2019 was… a lesson. A big, 365-day lesson that covered everything from basic social etiquette (which I still don’t possess) and how to cut cabbage, to hugely philosophic topics such as “who am I?” and “what does my life mean in parallel to the broad scope of human existence?” and “what is my purpose in Christ?” and last but definitely not least, “what do I want my future to be, what does God want my future to be, and how can we make those two paths go together?”
And though life has had its moments, and those moments were really, really good, I can’t say 2019 has been fun. (Because it definitely wasn’t.) God saw me in my little corner, obsessing about a future in the creative arts, and said, “Hey now, whoa now kiddo, don’t you think you’d better get yourself figured out first?”

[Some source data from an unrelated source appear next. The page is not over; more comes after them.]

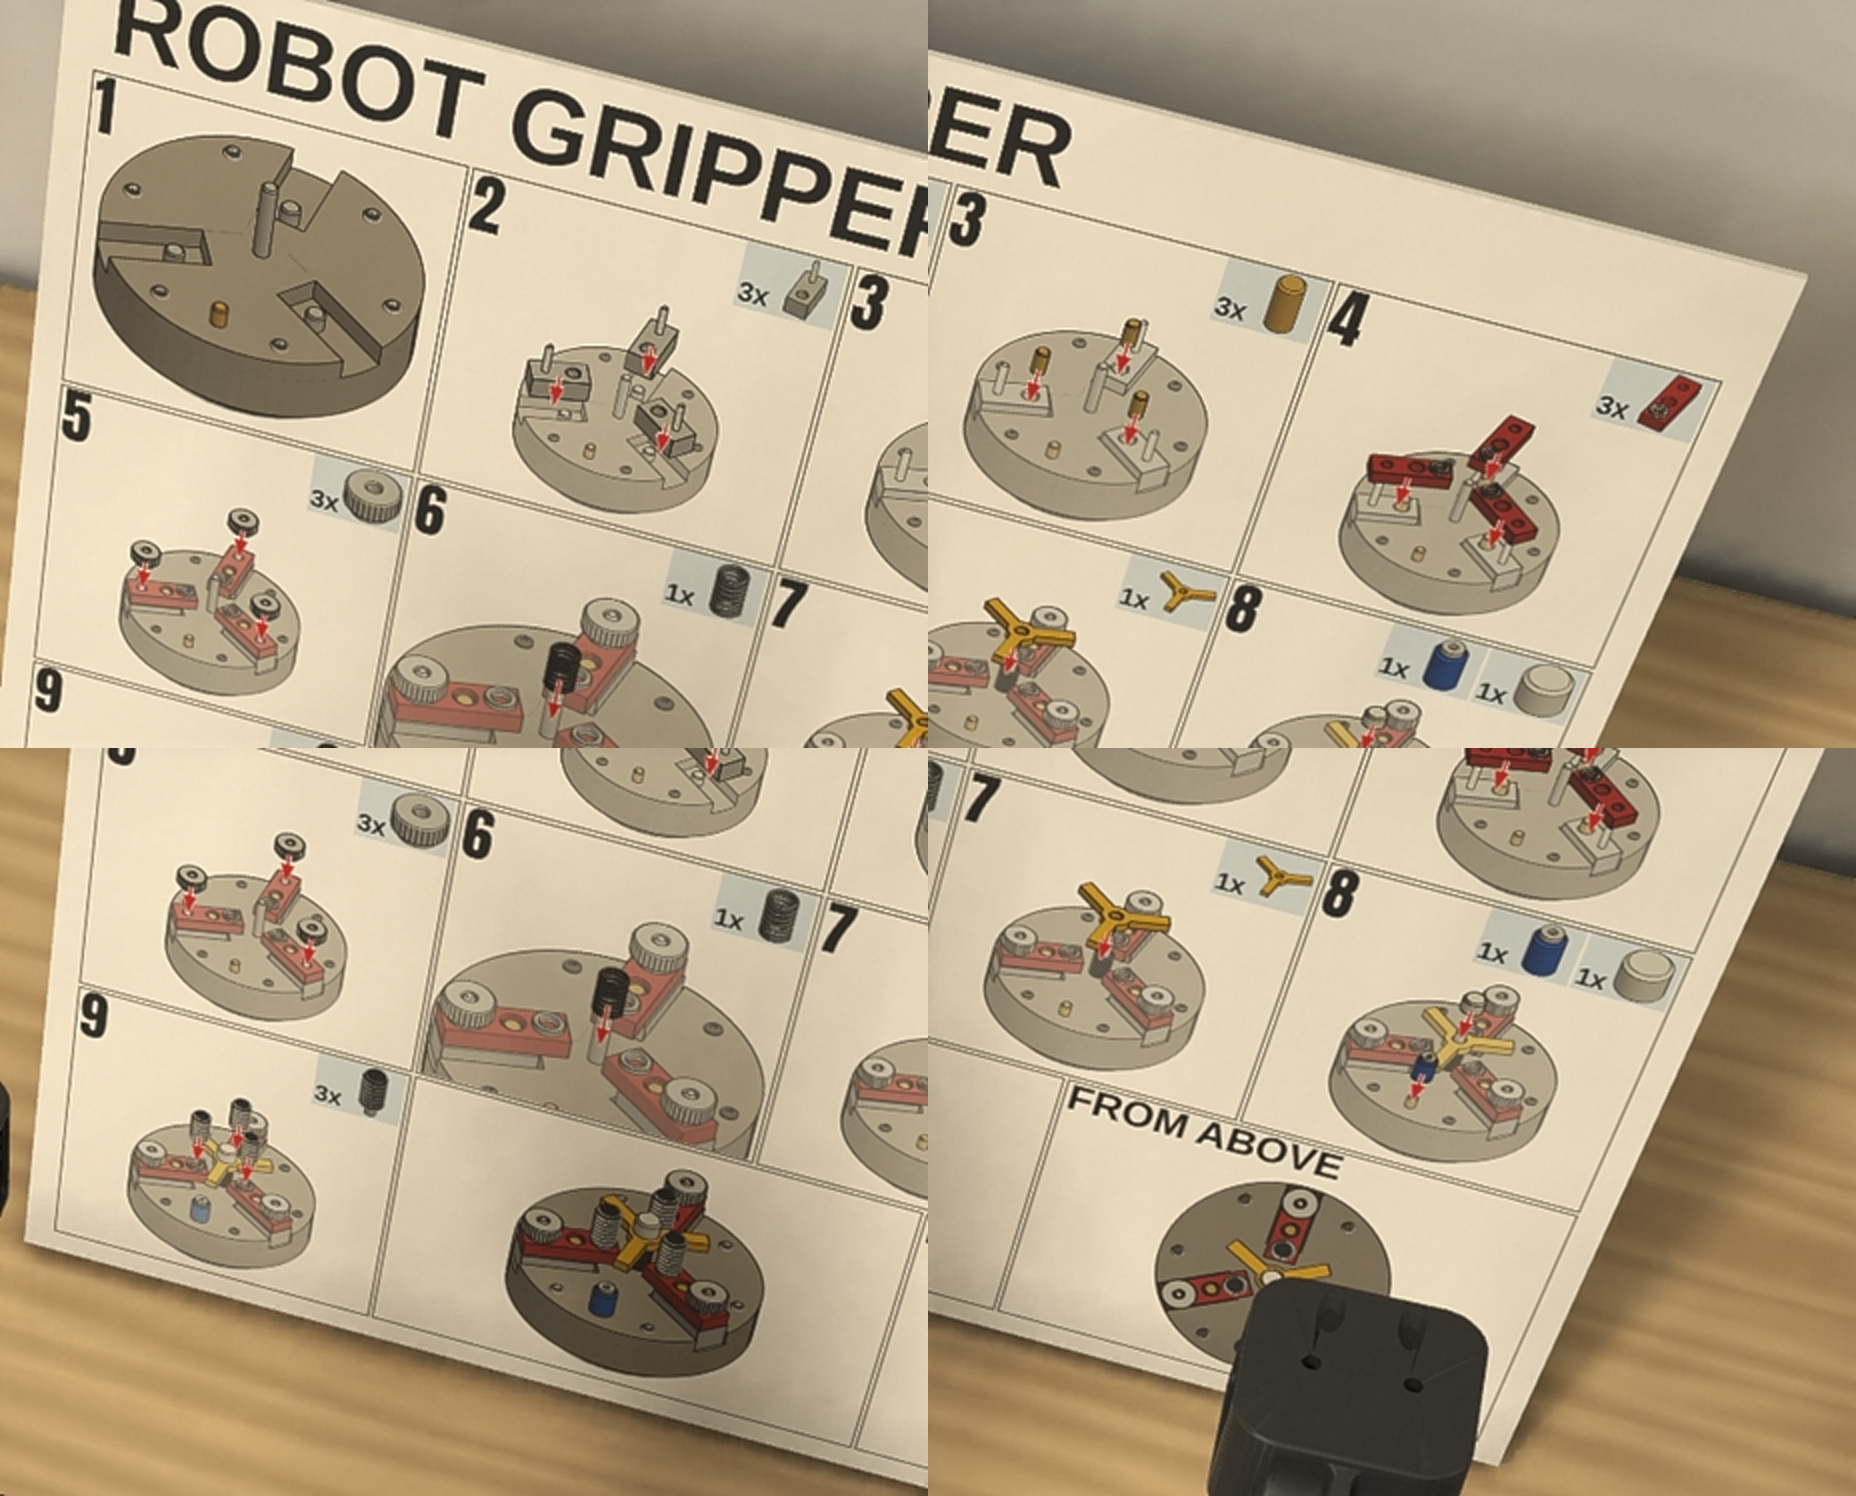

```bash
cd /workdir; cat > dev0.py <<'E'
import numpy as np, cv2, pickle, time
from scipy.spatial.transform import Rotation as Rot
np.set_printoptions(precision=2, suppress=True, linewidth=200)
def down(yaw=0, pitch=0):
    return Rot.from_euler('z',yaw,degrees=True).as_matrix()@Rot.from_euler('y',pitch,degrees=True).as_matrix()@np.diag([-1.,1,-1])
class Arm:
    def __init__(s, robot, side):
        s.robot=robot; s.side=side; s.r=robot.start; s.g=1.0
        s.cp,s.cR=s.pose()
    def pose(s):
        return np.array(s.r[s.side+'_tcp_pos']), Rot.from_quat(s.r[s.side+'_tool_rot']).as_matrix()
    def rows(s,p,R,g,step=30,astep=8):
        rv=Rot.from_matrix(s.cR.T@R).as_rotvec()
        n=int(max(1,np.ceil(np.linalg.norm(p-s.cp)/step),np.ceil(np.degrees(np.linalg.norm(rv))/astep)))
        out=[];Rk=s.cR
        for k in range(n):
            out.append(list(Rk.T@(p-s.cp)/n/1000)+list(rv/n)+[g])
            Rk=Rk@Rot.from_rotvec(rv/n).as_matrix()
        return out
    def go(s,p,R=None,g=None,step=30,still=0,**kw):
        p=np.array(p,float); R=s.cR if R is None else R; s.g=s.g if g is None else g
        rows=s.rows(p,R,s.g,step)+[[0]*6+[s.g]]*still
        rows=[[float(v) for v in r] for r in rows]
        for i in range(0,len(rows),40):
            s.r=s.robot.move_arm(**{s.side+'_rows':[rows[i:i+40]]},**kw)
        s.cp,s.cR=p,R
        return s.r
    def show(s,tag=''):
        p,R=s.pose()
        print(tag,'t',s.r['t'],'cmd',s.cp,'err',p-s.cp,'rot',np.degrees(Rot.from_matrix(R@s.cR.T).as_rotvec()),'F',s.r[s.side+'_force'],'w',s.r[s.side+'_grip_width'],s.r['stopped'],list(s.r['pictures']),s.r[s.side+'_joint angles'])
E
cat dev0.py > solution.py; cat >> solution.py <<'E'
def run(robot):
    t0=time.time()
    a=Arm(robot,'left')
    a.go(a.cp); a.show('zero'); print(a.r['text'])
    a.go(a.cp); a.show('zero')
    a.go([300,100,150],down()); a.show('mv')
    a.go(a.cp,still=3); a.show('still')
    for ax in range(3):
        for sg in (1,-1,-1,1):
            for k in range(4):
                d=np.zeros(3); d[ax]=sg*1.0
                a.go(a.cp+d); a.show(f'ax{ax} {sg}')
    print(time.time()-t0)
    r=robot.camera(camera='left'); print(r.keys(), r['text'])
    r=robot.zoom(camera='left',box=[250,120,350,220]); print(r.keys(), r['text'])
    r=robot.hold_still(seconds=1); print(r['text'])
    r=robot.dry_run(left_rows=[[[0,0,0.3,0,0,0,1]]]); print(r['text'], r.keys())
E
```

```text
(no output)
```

So the brakes may have slammed on my writing/artistic endeavors. (At least for the moment.) The spotlight turned. My heart became the subject of God’s attention.
But He is good. And so, even as 2019 brought me through some of the most intense struggling and soul-searching of my life, the Lord made sure to counter it with some of the most wonderful experiences I’ve ever had. I met new people and tried new things and discovered so many paths I had no idea existed. God has given a shape to my future I never saw before, and still don’t entirely understand. But for the first time in my shy, timid existence, I feel brave enough to step forward and discover it.
So HELLO, 2020! Welcome, my friends and followers! Greetings, newcomers! It’s a brand new year, another chapter, a fresh start, a world of change, and boy, AM I GLAD TO BE BACK!! Here we go.